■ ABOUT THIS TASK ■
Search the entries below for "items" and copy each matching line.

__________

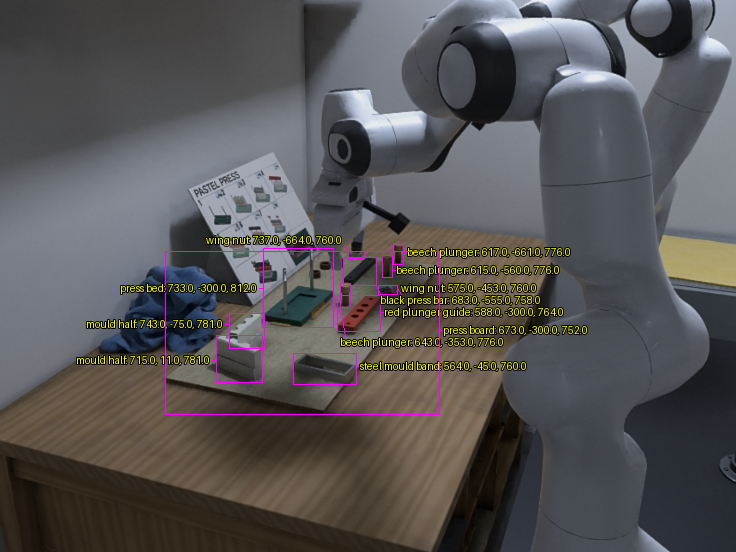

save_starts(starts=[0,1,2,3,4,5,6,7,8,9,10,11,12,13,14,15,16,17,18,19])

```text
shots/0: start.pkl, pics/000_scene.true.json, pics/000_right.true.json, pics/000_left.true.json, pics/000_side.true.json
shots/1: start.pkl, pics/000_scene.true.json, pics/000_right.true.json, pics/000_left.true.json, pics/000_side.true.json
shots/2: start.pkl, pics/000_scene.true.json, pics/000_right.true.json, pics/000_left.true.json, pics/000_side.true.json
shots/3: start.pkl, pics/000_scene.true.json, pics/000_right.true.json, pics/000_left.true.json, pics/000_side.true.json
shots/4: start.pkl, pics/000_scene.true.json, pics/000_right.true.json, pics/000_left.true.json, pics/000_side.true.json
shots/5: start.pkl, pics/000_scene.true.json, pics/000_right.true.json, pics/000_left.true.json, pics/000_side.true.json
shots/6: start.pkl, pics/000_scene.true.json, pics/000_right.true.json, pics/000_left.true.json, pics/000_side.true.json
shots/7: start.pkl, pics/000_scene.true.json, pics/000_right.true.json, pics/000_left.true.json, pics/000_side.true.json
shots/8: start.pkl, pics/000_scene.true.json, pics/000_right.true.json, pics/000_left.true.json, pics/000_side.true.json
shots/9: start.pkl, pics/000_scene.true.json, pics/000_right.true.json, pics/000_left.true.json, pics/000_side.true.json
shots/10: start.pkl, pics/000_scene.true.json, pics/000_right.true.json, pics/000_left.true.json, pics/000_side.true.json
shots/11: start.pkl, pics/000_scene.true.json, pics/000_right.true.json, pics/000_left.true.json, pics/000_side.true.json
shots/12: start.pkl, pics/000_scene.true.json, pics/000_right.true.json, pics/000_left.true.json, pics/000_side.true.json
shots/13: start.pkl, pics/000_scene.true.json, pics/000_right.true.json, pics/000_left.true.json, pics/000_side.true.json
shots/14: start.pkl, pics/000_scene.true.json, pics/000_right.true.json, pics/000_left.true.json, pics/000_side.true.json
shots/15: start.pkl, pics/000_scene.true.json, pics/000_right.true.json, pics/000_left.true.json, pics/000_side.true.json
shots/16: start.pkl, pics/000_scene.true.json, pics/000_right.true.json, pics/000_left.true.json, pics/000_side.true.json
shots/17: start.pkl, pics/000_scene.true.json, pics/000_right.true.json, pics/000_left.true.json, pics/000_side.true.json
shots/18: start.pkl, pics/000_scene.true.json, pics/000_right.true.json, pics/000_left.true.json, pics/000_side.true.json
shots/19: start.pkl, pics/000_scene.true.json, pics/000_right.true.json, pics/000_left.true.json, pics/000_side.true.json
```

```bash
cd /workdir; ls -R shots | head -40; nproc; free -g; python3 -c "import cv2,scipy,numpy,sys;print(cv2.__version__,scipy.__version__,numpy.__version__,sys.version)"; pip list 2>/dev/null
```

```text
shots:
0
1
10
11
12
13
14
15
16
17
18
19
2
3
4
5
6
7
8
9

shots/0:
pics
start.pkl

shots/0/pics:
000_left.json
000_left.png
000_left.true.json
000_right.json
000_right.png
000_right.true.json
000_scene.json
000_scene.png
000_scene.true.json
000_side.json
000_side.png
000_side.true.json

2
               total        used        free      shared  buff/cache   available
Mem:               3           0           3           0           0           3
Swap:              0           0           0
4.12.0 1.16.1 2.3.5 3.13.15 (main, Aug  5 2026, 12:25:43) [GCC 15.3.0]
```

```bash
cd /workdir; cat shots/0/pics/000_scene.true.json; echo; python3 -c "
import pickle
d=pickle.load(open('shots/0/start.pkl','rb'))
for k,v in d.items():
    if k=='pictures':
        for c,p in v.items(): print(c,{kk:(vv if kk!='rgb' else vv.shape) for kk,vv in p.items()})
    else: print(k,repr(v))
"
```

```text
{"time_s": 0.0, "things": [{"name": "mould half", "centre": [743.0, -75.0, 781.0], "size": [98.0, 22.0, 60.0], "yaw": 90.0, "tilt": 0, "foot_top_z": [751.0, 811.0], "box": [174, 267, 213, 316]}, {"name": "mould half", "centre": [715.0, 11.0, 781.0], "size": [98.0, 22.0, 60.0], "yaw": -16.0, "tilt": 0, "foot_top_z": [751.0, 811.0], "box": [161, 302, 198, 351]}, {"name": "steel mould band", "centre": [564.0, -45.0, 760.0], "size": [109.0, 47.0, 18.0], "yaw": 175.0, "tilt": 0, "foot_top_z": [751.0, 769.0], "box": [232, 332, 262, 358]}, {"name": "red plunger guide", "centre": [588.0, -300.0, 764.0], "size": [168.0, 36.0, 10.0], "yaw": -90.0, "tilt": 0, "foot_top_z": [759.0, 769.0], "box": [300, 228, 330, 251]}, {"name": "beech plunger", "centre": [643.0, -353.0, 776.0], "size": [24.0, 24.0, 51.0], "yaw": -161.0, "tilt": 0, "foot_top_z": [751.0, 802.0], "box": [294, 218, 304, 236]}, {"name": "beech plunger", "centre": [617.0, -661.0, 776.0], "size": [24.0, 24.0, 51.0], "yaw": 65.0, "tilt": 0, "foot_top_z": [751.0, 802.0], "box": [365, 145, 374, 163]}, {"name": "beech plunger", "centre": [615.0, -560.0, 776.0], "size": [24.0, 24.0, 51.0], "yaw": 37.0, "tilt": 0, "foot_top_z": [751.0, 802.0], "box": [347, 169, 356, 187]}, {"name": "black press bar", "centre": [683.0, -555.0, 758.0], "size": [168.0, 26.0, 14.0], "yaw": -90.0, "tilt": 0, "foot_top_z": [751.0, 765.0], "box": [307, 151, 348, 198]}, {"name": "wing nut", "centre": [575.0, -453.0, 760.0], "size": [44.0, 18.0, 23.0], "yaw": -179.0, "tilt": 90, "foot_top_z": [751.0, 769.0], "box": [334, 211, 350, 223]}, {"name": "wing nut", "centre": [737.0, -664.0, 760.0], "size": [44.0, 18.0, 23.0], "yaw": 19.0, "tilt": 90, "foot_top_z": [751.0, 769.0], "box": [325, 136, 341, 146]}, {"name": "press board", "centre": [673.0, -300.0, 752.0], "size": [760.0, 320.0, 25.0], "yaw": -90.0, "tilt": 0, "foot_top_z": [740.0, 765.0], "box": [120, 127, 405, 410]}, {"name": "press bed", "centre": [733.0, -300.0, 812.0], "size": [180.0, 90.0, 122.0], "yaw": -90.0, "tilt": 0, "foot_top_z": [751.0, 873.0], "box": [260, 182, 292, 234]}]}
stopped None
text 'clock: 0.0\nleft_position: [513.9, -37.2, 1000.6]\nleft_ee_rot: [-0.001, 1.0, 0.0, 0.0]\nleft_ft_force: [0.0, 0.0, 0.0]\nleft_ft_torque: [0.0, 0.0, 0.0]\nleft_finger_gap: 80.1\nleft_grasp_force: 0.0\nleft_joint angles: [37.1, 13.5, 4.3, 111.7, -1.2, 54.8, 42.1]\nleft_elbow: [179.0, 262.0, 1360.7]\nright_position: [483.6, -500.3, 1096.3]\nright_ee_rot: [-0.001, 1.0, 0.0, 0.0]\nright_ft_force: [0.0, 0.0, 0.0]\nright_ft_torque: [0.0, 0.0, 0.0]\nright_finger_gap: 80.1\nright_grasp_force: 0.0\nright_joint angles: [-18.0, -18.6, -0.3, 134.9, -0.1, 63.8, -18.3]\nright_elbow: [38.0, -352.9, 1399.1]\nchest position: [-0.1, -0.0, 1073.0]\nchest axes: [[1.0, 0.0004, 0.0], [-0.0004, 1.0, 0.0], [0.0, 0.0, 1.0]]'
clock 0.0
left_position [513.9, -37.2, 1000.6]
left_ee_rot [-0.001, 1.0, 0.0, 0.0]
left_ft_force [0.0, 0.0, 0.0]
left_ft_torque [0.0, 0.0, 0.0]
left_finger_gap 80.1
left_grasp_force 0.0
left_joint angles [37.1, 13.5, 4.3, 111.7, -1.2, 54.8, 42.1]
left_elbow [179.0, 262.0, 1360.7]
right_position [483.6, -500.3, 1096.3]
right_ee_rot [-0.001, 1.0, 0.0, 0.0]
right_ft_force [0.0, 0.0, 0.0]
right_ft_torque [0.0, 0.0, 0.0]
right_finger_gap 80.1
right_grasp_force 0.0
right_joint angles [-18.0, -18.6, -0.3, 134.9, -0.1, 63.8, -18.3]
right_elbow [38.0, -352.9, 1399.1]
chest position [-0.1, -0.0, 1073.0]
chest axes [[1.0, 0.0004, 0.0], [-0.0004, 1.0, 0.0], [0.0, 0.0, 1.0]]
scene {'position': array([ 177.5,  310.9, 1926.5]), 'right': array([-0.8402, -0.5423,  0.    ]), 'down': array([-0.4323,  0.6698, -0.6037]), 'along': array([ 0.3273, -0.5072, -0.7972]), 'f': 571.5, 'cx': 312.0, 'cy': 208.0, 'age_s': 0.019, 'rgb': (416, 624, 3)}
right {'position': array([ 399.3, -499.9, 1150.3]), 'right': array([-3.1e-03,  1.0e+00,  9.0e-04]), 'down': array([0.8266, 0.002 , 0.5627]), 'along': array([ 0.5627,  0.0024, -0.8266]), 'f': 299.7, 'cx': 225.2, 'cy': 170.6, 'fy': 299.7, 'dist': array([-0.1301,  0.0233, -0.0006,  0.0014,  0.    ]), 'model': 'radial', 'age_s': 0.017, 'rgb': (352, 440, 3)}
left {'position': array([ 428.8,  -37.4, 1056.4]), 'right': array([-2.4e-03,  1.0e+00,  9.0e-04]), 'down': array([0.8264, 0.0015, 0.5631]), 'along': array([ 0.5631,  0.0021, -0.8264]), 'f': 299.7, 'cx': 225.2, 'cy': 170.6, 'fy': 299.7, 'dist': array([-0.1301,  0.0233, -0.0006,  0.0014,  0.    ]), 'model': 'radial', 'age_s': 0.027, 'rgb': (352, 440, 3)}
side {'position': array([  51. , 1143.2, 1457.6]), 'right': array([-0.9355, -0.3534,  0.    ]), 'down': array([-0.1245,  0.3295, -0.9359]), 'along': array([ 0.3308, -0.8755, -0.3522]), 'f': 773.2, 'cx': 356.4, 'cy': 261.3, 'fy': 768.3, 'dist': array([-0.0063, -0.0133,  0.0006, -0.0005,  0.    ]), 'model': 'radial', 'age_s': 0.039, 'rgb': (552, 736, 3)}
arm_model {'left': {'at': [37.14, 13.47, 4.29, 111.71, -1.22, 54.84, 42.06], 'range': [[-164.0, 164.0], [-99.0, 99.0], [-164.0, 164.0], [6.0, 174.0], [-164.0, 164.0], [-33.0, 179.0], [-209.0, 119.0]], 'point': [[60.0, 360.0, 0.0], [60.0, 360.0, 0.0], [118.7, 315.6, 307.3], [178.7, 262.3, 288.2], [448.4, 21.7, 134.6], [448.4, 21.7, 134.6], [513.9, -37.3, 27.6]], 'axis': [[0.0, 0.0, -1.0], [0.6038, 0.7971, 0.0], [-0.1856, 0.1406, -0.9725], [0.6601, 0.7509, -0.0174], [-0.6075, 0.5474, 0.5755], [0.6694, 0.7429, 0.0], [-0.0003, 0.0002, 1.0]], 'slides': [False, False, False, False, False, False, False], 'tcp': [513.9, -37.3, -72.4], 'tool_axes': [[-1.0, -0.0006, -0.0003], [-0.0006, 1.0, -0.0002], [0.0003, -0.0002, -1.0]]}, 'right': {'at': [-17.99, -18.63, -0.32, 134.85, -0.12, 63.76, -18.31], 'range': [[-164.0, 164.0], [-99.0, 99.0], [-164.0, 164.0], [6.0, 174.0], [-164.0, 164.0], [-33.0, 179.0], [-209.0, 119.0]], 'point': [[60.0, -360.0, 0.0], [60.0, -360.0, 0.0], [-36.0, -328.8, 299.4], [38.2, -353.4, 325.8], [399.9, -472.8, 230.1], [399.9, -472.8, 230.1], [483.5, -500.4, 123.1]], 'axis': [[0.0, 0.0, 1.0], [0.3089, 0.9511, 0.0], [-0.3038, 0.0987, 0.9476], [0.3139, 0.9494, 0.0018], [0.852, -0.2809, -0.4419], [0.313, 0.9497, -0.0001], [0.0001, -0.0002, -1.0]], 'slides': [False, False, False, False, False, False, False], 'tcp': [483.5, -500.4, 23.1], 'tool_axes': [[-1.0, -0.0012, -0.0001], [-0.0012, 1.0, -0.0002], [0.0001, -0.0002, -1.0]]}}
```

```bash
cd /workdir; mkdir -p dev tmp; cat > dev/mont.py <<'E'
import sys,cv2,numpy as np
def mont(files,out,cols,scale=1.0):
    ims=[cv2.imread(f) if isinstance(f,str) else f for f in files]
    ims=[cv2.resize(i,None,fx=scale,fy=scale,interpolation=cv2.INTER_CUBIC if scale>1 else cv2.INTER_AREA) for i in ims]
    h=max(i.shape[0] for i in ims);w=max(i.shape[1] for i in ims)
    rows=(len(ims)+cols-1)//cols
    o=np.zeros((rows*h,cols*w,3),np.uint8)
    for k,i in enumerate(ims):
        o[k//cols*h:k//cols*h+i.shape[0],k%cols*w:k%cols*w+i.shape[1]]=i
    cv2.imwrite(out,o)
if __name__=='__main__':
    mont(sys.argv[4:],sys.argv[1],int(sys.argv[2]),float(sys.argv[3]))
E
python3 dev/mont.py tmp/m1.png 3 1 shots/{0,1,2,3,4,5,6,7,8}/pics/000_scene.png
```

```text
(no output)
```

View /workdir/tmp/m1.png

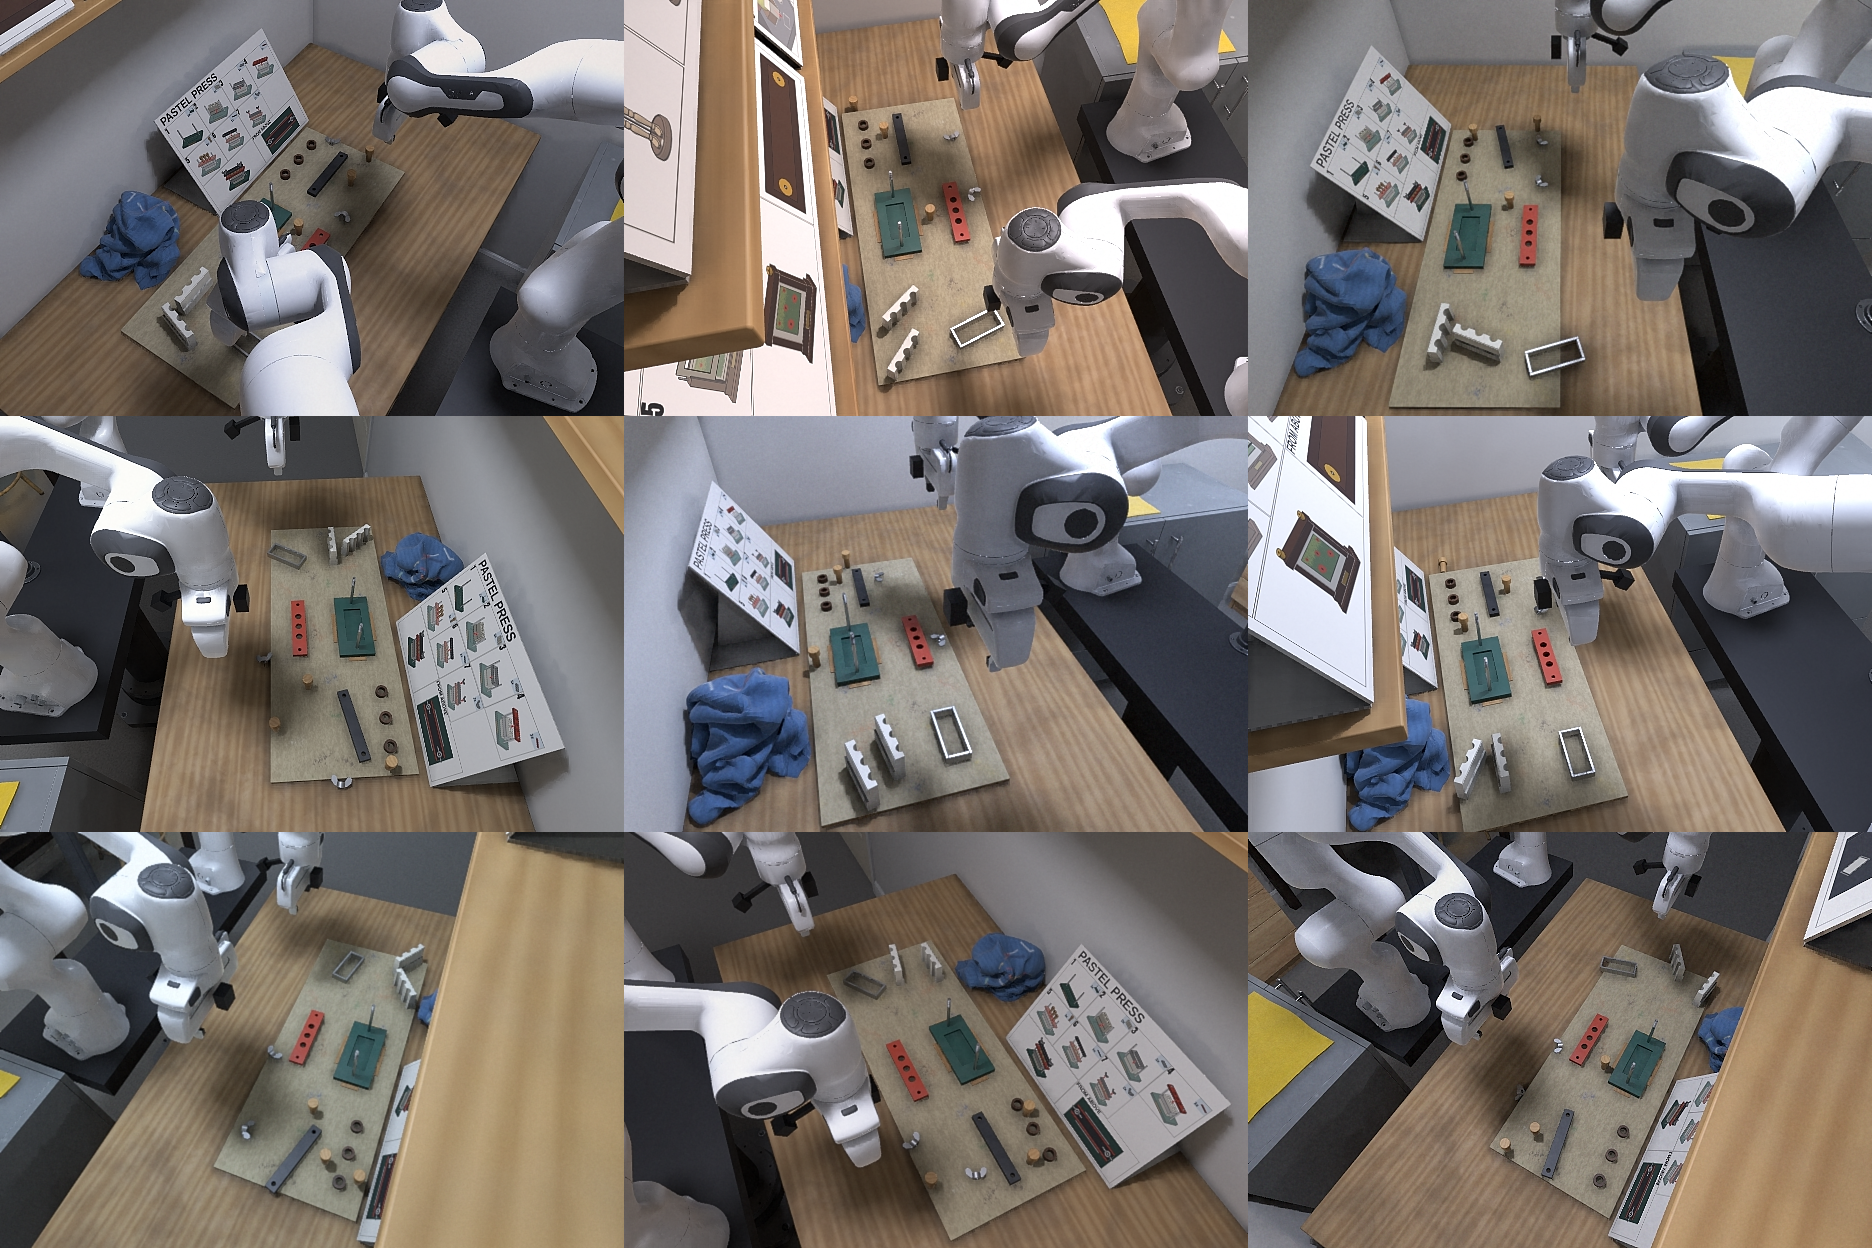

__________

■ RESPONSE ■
for k,v in d.items():
        for c,p in v.items(): print(c,{kk:(vv if kk!='rgb' else vv.shape) for kk,vv in p.items()})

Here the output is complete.